In short, the proposed dependency-based risk assessment has the following characteristics:

  • In our proposed method, both the topological and functional dependencies are considered to discover attack paths in a cyber physical system. This means that in the dependency-based risk analysis, the neighbor components with direct connections as well as non-adjacent components that can logically influence the target component due to the functional dependency (i.e., hidden dependency) are studied.

  • Unlike previous works which utilize predefined attack vectors and follow a blind investigation to identify target components in a system, here we apply a backtracking approach which facilitates the exploration of attack scenarios and increases efficiency. This approach also enables operators to view the system from the perspective of attackers and facilitates the detection of new attack paths that might exploit vulnerabilities that have been neglected before and even to discover zero-day vulnerabilities in cyber physical systems.
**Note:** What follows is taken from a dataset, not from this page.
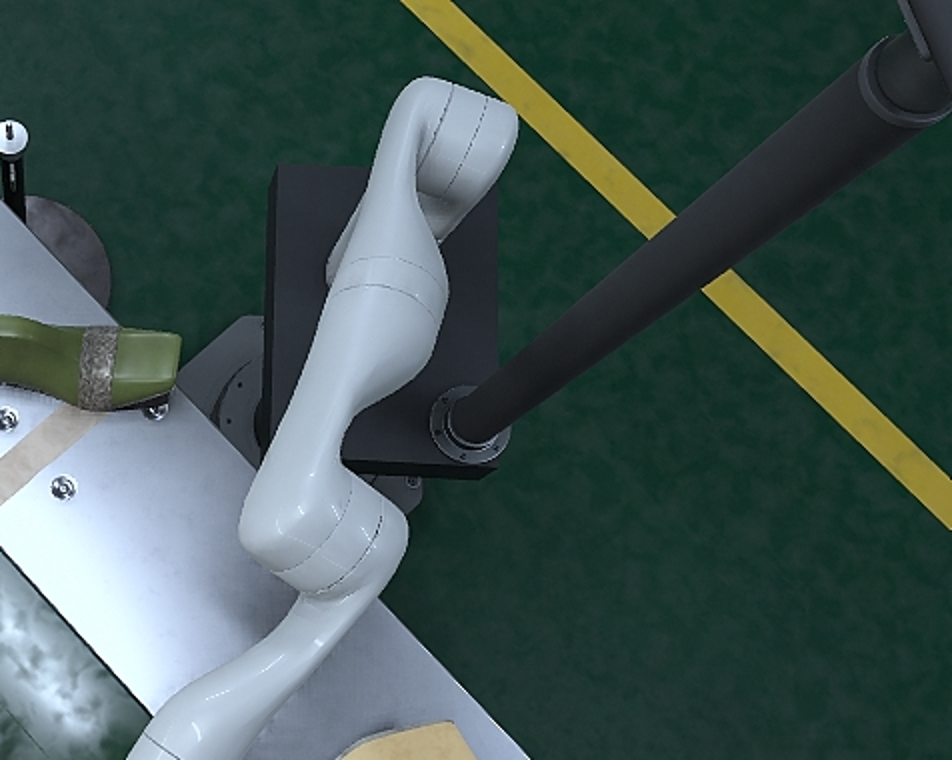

  • Our proposed method is domain-agnostic and can be applied in different CPS domains.

  • In our method, the goal of the risk assessment is clear from the beginning, and the risk to each component can be calculated separately. This enhances the efficiency, as unlike previous works, there is no need to investigate the risk of all components/subsystems.

  • In this method, risk assessment begins with the most critical components of the system to improve efficiency. To this end, we aggregate the criticality of the system components from both the system and the organizational perspectives.

  • By determining the target component corresponding to the unwanted event and moving backwards, the proposed method reduces the investigation of unrelated attack scenarios to zero. That enhances the scalability of the proposed method in comparison with previous ones. The main drawback of the previously developed methods is the speed of growing the number of paths when applied to real-world dimension problems [42] since all the reachable components among the initial components are discovered by moving forward. To extract all attack paths toward a desired component, this process should be repeated for all the components in the system.

6 Conclusion

Unlike previous works, whose main focus has been on the cyber part of CPSs, in this paper both the cyber and physical aspects of a CPS are considered to assess cybersecurity risks. The proposed method facilitates the collaboration between IT and OT operators and, consequently, assists the identification of hard-to-identify and complex attack paths against CPSs. This has been made possible by assessing the risk that the attack paths that lead to a targeted component of a CPS will materialize. Here, an attack path represents violations of security controls that lead to an unwanted event. For every critical component in a system, we extract all the related dependency chains and study potential attack scenarios for each path. For all critical components in a dependency chain, the critical component by itself, its neighbor node, the incoming link are investigated to discover all possible flaws. To increase the efficiency in attack path analysis, a backtracking approach is selected. The workings of the proposed method were showcased using, as an example of a CPS, a realistic power system.

As future work, we plan to present an automated tool to scrutinize possible combinations of vulnerabilities and failure modes of connected components to automatically or semi-automatically generate all attack paths toward target components in a CPS. Besides, the result of the proposed risk assessment method, including the risk and perimeter impact of attack paths, can be further utilized in developing risk management methods for CPSs. We are also interested in studying parallel attack path analysis to investigate its impact on the efficiency of the risk assessment method. The application of the proposed method to CPSs from different domains is also of interest for future work.